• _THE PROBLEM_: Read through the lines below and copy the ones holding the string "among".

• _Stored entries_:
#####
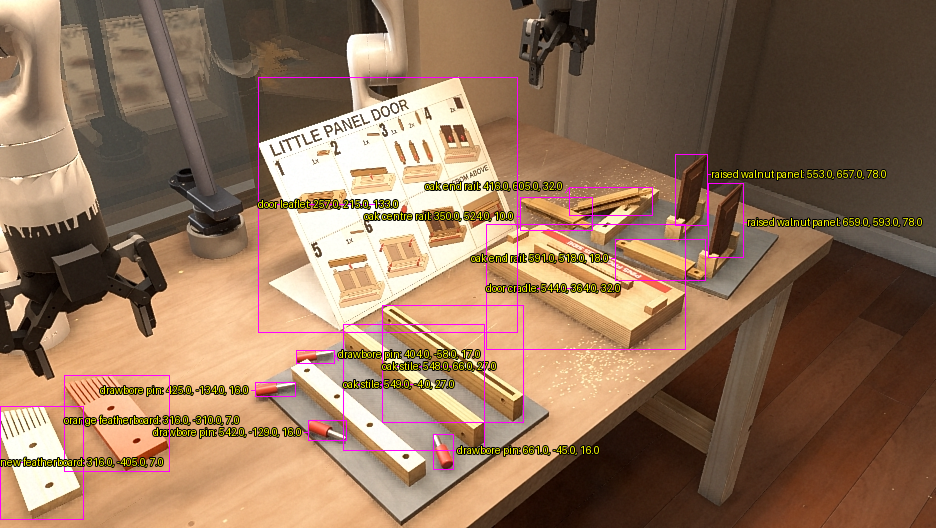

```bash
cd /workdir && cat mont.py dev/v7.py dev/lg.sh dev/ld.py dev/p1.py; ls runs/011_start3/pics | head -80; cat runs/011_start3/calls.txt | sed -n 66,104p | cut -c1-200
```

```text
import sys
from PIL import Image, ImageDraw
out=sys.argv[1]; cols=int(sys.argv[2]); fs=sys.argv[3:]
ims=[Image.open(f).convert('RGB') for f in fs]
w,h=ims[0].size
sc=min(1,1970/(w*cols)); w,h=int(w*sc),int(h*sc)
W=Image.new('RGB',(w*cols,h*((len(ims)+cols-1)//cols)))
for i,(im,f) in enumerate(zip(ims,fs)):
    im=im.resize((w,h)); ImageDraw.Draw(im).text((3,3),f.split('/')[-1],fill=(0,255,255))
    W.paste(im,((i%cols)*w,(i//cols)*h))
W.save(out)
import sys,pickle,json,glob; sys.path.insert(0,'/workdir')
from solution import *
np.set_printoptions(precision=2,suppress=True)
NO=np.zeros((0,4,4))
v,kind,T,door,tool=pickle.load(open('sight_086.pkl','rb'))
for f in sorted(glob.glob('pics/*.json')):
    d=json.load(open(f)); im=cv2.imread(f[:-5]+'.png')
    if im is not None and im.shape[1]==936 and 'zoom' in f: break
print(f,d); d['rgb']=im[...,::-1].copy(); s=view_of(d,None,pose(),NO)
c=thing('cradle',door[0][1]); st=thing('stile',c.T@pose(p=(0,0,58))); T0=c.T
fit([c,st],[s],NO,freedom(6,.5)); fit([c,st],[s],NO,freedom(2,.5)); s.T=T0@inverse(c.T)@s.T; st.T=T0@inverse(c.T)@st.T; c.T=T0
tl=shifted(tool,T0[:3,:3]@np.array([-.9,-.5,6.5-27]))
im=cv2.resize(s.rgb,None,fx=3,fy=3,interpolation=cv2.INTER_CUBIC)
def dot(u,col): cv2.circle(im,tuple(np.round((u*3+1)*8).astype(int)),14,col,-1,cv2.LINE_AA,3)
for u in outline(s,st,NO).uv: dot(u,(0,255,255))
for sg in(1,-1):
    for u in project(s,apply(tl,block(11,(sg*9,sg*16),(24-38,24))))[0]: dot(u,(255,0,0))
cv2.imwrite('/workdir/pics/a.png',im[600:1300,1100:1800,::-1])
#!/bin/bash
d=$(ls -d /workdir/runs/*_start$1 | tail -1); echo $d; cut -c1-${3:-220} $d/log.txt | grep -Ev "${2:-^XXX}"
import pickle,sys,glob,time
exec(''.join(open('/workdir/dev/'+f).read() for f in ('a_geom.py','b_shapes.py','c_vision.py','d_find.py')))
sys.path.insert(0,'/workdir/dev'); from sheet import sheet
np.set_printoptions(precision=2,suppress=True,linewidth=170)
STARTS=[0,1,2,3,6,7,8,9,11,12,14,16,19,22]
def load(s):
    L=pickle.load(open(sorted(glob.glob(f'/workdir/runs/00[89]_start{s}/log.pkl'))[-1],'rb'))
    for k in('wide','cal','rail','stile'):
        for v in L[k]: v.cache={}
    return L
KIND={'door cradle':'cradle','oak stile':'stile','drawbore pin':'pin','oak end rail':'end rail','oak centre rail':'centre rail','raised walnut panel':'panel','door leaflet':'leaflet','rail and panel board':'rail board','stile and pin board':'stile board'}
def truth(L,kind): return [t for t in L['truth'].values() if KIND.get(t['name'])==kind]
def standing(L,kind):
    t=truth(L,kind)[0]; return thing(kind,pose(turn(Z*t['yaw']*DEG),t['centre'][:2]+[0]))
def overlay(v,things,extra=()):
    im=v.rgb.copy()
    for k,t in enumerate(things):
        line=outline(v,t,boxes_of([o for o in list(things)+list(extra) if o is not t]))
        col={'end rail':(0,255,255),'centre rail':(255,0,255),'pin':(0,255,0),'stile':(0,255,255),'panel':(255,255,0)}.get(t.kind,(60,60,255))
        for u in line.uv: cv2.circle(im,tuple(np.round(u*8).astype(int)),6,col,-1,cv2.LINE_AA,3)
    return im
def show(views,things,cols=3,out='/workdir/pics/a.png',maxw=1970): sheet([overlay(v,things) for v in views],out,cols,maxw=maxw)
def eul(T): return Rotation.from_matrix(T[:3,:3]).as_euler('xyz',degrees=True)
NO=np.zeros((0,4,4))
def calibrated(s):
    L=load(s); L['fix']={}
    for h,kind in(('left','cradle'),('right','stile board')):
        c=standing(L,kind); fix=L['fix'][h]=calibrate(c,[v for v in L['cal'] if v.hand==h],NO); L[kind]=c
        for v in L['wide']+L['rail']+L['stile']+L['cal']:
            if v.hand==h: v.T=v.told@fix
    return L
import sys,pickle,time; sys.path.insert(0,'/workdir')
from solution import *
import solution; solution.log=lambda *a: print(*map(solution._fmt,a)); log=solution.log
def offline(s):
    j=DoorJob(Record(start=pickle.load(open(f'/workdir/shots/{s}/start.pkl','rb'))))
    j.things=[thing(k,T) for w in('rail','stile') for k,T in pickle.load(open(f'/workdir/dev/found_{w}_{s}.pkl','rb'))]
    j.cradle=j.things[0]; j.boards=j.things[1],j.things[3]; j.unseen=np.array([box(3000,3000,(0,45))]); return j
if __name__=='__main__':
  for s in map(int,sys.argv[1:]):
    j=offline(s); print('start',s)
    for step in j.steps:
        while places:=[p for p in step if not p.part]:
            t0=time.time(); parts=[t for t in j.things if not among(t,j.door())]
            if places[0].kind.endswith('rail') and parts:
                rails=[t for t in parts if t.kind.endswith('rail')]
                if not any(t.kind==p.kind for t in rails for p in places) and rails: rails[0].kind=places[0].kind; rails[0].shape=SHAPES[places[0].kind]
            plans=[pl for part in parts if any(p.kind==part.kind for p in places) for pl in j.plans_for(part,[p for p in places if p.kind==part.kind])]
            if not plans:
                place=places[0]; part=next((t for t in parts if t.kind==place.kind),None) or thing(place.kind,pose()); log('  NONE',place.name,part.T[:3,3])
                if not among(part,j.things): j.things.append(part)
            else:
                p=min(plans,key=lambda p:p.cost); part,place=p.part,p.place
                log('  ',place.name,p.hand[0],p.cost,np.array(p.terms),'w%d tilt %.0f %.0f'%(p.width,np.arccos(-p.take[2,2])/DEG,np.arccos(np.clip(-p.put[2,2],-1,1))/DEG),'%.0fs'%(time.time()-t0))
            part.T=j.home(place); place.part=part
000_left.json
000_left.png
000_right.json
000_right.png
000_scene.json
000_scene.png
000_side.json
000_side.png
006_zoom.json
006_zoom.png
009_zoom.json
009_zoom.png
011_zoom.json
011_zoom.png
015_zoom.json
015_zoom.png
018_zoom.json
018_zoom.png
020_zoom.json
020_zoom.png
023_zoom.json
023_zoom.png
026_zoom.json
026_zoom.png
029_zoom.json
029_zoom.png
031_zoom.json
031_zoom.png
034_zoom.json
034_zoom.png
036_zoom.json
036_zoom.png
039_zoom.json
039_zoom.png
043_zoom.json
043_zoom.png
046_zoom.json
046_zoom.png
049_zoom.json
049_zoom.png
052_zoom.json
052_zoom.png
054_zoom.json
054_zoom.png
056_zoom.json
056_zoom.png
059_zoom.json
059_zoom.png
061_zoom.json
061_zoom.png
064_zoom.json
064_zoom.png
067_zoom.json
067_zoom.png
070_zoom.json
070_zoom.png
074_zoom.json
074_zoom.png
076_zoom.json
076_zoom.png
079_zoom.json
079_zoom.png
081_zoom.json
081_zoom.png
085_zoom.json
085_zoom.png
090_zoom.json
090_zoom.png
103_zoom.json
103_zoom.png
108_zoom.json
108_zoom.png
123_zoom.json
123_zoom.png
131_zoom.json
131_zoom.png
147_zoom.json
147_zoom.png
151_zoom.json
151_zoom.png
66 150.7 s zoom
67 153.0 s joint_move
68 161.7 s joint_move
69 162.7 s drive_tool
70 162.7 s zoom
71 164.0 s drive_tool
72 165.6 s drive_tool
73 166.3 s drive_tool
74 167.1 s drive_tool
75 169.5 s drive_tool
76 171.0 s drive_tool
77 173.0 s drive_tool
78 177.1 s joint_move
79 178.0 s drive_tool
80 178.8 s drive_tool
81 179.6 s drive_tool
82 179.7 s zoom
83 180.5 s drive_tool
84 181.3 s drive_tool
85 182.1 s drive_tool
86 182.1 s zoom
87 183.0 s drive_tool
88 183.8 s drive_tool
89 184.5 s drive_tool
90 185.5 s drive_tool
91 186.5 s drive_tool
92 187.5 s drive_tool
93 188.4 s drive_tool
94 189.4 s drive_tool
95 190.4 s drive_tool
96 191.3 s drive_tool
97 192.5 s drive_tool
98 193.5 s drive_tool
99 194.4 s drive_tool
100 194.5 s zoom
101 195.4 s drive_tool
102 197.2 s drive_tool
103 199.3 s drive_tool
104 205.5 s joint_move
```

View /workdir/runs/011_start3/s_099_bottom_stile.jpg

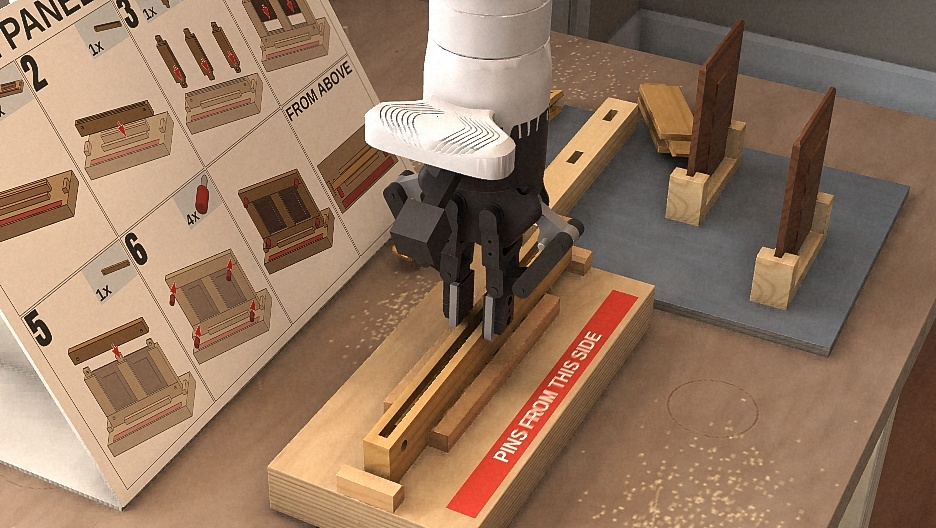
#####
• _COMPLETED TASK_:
            t0=time.time(); parts=[t for t in j.things if not among(t,j.door())]
                if not among(part,j.things): j.things.append(part)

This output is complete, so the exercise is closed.